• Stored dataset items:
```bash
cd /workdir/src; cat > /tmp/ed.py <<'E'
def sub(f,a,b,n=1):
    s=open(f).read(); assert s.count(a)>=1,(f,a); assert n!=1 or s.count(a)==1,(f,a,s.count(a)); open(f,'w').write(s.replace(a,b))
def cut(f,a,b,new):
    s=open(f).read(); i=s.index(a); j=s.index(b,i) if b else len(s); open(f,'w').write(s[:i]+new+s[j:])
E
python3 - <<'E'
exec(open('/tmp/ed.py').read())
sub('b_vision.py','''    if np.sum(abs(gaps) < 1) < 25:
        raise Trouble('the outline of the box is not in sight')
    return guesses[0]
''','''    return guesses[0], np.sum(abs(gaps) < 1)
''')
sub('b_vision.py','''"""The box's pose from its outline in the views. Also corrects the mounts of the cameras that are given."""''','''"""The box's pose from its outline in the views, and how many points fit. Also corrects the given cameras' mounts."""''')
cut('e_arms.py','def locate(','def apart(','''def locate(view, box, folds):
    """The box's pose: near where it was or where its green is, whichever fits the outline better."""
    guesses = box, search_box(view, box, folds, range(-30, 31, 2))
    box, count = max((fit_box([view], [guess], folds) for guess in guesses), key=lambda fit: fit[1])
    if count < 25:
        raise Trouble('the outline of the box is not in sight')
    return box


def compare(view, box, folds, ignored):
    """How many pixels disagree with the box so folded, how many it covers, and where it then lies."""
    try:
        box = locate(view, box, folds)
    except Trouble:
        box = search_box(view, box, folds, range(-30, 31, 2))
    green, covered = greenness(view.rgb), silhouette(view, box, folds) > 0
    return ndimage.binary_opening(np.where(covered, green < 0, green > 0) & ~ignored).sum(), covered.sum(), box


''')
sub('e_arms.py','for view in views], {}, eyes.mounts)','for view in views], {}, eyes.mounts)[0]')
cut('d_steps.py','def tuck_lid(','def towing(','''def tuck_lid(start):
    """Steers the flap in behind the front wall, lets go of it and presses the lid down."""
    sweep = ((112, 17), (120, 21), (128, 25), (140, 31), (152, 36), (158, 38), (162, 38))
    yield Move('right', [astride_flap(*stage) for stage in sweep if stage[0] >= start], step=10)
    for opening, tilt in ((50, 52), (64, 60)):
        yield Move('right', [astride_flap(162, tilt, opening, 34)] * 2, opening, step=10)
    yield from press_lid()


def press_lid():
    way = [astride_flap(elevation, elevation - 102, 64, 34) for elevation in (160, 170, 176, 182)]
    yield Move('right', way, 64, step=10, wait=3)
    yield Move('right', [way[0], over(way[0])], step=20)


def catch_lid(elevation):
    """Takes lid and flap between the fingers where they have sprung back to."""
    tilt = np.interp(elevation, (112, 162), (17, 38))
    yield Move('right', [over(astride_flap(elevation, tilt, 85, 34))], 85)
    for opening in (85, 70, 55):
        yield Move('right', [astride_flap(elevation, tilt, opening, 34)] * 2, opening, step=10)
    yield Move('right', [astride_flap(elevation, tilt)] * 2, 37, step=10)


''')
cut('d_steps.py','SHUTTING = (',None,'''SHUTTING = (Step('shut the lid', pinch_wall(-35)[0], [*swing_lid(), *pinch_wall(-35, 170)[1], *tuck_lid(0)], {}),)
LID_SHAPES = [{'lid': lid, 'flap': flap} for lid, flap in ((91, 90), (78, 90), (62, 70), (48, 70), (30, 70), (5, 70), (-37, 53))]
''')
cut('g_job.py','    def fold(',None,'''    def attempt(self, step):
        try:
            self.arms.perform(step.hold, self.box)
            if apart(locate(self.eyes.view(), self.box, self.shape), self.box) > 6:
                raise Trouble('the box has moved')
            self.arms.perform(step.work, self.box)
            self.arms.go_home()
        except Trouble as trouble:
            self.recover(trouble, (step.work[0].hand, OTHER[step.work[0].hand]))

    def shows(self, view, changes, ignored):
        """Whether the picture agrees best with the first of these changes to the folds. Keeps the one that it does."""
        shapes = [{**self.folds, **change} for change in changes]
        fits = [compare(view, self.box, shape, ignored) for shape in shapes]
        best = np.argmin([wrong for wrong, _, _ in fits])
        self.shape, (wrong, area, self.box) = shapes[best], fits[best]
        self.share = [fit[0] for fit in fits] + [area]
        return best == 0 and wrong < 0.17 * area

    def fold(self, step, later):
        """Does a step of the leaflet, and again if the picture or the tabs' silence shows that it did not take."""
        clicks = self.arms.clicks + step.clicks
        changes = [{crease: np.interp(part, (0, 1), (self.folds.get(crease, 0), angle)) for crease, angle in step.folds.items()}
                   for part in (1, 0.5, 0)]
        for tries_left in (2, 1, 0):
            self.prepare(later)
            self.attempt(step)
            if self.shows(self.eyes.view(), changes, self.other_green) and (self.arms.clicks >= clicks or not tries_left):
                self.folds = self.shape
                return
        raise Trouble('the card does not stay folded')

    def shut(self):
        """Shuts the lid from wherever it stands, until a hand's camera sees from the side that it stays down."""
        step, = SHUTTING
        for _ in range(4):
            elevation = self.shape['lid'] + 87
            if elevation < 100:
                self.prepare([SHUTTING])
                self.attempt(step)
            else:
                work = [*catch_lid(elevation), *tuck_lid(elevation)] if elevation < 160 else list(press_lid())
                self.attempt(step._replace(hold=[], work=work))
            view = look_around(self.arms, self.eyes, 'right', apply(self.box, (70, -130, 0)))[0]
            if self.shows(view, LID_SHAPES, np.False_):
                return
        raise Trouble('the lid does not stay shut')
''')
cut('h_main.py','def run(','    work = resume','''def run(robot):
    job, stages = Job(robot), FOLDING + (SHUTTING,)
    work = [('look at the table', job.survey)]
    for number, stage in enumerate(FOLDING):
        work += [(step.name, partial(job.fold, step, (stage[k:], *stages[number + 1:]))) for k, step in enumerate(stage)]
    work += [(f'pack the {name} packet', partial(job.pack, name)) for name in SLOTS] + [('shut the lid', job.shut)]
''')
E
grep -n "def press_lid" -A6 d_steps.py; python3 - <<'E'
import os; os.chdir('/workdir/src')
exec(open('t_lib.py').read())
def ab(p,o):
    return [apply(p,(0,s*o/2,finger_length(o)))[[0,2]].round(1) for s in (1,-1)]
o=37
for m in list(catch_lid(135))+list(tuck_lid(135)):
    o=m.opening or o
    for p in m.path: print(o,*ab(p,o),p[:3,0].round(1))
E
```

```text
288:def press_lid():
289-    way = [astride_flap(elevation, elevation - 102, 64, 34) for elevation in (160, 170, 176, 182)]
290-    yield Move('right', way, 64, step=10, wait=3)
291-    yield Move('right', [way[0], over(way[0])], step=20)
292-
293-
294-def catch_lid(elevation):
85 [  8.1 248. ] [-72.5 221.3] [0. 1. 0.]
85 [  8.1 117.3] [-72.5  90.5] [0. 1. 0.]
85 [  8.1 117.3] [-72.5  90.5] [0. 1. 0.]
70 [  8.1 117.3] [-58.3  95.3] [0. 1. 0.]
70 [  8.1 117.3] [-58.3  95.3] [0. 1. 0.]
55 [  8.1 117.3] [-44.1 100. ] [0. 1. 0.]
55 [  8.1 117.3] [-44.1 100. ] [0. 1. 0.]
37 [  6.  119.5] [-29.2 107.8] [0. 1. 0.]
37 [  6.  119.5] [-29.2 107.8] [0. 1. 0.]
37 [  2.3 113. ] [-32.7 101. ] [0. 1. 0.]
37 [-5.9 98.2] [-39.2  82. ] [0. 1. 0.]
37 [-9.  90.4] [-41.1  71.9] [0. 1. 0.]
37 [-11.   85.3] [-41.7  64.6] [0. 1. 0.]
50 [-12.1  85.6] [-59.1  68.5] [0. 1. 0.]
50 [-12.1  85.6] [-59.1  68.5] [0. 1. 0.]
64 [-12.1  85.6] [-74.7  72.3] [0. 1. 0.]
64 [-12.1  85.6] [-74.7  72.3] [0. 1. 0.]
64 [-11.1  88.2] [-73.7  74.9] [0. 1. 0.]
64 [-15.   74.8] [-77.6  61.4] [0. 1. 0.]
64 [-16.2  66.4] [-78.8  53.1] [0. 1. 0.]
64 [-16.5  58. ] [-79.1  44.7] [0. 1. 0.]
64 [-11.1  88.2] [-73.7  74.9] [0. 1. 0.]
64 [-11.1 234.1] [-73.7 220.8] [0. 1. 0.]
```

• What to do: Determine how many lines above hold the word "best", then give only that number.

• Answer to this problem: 4